For the period 10/Aug/2015 – 10/Jun/2021, the correlation between gold and the S&P 500 was 0.09. This is a near zero number, which supports the idea that gold may be uncorrelated with stocks. During the same period, the correlation between Bitcoin and the S&P 500 was much larger at 0.24. Fig. 2 shows the evolution of correlations. During 2018, the correlation between gold and the broad market was higher than for Bitcoin, but for the rest of the period gold is less correlated with the market than Bitcoin is. This observation doesn’t support the idea that Bitcoin is the new gold, in particular when we take into consideration the fact that the estimated standard deviation for gold is 2.42 while it is 9.43 for Bitcoin. Money should have low volatility and be uncorrelated with the market. On that front, gold is way better positioned than Bitcoin. Out of curiosity, if we determine a beta for gold using the S&P 500, it comes in at 0.12. That’s a very low value that confirms its low correlation with the broad market.

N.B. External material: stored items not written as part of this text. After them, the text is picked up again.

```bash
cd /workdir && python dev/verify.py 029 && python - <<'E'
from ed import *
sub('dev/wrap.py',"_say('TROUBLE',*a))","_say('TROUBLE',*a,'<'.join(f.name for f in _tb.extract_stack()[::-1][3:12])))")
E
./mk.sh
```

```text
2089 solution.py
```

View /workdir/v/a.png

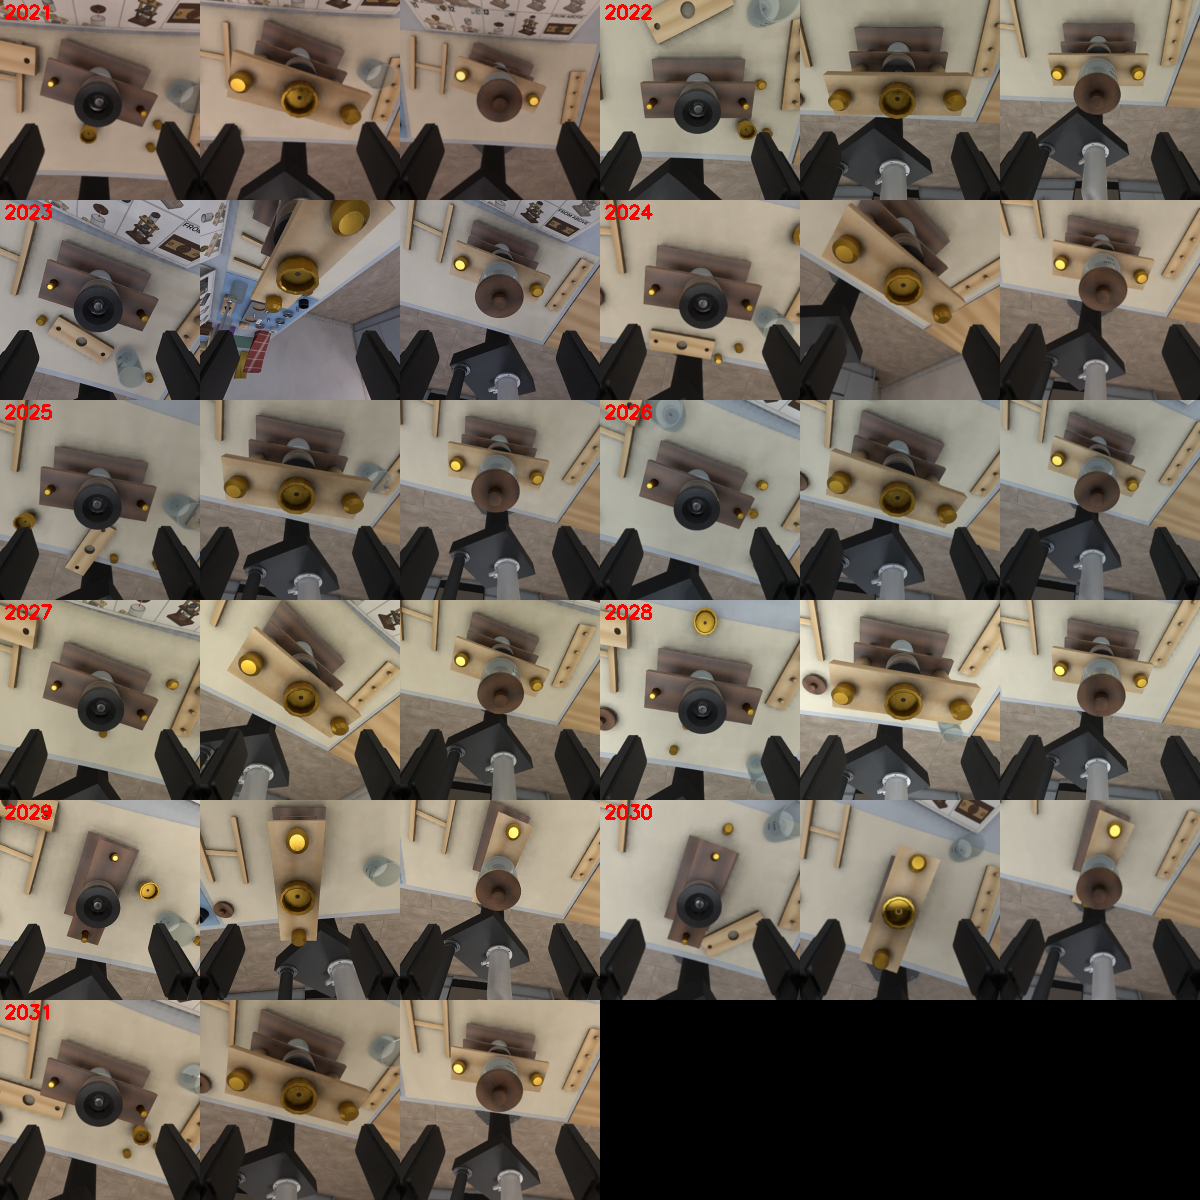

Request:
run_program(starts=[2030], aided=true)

But then, if Bitcoin isn’t a replacement for gold, what is it? Checking again on table 3 and figure 2, we see that the correlation between Bitcoin and gold is 0.04. Over time, this correlation has been moving between -0.2 and 0.2 with an average value of -0.02. Bitcoin is not a replacement for gold. It’s a complement! With a correlation near zero, these assets offer the maximum diversification benefits an investor can dream of, when combined in a portfolio.
4) Where are crypto returns positioned in risk-adjusted terms?
Now the last question. Crypto offers opportunities in the form of very high expected returns. However, as we have seen, these come with additional risks because the standard deviation of returns is very high for cryptos. From night to day, the whole crypto market may easily lose 10% of its value. But if we adjust the returns with a risk measure like the standard deviation, what happens?
The Sharpe ratio adjusts returns by the standard deviations. If we divide the returns for the last 52 weeks by the standard deviations, we get the data shown on table 4. Higher numbers are better. While the returns for crypto are gigantic, the scenario is less rosy after adjusting them for risk. For example, the Sharpe ratio for BTC is 32.0, which isn’t much higher than the same for the S&P 500. BCH, DASH, EOS, LTC, IOTA, TRX, XLM, XRP and ZEC all show worse risk-adjusted returns than the S&P 500. Thus, not all cryptos are the same and in many instances the risk-adjusted returns aren’t better than those an investor can achieve in the stock market.
The crypto market offers good opportunities for investors, as it provides good diversification benefits. However, investors must proceed with caution when adding cryptos to an undiversified portfolio, because they come with a lot of risk. In risk-adjusted terms, cryptos seem less attractive than when looking at returns in isolation. Finally, Bitcoin doesn’t look like a replacement for gold but rather a complement, as the two assets seems unrelated and their correlations have been low over time.